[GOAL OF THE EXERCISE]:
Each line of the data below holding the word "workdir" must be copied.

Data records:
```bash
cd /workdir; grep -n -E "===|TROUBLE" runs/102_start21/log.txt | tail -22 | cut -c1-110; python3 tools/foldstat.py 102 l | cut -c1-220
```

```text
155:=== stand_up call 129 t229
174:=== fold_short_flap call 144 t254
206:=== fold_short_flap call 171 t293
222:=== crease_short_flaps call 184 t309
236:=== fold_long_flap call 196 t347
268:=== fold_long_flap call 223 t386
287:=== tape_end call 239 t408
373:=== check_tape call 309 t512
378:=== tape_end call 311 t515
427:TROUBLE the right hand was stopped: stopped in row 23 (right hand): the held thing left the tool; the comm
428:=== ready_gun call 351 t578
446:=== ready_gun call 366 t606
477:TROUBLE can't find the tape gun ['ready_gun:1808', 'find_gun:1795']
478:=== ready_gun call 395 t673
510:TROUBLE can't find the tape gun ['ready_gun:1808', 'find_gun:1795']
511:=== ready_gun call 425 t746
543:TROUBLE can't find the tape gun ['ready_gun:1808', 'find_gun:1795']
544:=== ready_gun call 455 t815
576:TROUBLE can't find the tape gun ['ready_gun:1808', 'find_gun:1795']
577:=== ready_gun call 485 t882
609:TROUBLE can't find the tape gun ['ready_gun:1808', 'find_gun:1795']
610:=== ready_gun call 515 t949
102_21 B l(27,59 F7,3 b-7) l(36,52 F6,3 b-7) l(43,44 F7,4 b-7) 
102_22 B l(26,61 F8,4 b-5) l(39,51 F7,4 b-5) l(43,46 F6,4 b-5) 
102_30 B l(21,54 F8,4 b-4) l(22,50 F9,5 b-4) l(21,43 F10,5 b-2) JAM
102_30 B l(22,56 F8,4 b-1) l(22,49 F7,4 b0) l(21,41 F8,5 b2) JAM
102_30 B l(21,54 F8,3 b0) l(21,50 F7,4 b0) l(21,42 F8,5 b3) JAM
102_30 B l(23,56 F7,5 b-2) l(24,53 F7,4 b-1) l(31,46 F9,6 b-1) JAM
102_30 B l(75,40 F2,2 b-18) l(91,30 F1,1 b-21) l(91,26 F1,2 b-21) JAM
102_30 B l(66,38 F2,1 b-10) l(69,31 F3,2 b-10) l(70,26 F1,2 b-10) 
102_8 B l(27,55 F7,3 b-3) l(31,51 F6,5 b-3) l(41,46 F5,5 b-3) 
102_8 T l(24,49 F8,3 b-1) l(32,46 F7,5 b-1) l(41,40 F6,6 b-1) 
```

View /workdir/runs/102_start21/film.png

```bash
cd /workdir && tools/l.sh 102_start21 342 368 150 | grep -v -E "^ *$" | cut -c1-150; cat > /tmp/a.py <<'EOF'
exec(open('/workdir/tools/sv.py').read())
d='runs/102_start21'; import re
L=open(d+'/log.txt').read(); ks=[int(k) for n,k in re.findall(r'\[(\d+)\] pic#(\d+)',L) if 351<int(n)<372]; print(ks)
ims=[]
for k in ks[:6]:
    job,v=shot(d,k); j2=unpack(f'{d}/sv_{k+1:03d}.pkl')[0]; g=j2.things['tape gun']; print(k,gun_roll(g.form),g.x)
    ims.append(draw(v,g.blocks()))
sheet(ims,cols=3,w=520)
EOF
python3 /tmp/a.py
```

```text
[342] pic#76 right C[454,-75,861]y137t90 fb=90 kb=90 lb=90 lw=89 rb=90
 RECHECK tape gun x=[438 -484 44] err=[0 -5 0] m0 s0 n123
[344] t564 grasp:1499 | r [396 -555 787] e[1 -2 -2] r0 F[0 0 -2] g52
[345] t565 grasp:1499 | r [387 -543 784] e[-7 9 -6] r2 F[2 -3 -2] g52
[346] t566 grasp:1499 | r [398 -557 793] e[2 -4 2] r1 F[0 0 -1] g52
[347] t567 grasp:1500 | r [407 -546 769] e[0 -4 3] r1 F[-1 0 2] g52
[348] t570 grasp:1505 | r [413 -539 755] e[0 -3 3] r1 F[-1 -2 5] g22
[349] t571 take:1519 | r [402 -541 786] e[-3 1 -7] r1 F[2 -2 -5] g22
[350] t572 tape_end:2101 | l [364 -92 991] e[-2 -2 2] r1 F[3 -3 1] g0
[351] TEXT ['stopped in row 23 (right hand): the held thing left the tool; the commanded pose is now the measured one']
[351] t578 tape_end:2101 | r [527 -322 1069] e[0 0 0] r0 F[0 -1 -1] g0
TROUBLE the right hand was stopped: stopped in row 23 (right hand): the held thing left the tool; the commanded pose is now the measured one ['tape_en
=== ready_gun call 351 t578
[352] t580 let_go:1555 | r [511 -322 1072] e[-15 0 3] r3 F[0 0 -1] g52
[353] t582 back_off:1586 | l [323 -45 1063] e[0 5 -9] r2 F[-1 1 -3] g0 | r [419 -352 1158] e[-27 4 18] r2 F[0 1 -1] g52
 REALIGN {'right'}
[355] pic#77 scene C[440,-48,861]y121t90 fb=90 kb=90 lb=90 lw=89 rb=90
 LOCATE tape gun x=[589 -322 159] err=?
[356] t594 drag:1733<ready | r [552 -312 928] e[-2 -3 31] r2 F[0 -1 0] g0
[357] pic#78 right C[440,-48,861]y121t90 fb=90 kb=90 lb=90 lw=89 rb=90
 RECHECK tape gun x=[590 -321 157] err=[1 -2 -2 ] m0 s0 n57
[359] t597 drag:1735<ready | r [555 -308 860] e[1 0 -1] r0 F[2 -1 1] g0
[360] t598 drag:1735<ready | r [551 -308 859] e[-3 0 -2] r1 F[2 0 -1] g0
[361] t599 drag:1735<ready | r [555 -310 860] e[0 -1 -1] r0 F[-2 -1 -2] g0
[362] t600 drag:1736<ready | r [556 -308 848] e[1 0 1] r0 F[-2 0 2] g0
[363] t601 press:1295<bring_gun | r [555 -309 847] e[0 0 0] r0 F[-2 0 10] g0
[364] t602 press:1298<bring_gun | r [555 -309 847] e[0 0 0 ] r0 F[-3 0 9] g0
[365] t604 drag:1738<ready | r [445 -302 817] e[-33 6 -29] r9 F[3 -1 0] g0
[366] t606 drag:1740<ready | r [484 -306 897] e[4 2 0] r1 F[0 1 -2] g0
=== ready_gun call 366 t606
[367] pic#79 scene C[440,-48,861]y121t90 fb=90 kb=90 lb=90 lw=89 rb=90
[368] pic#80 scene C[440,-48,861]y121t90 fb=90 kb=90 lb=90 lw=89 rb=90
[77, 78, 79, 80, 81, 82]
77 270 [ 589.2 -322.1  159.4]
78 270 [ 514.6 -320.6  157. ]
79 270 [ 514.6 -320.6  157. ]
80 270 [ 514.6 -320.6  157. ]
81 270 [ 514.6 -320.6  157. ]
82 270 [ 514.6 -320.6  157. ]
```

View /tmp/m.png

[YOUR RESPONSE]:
cd /workdir; grep -n -E "===|TROUBLE" runs/102_start21/log.txt | tail -22 | cut -c1-110; python3 tools/foldstat.py 102 l | cut -c1-220
View /workdir/runs/102_start21/film.png
cd /workdir && tools/l.sh 102_start21 342 368 150 | grep -v -E "^ *$" | cut -c1-150; cat > /tmp/a.py <<'EOF'
exec(open('/workdir/tools/sv.py').read())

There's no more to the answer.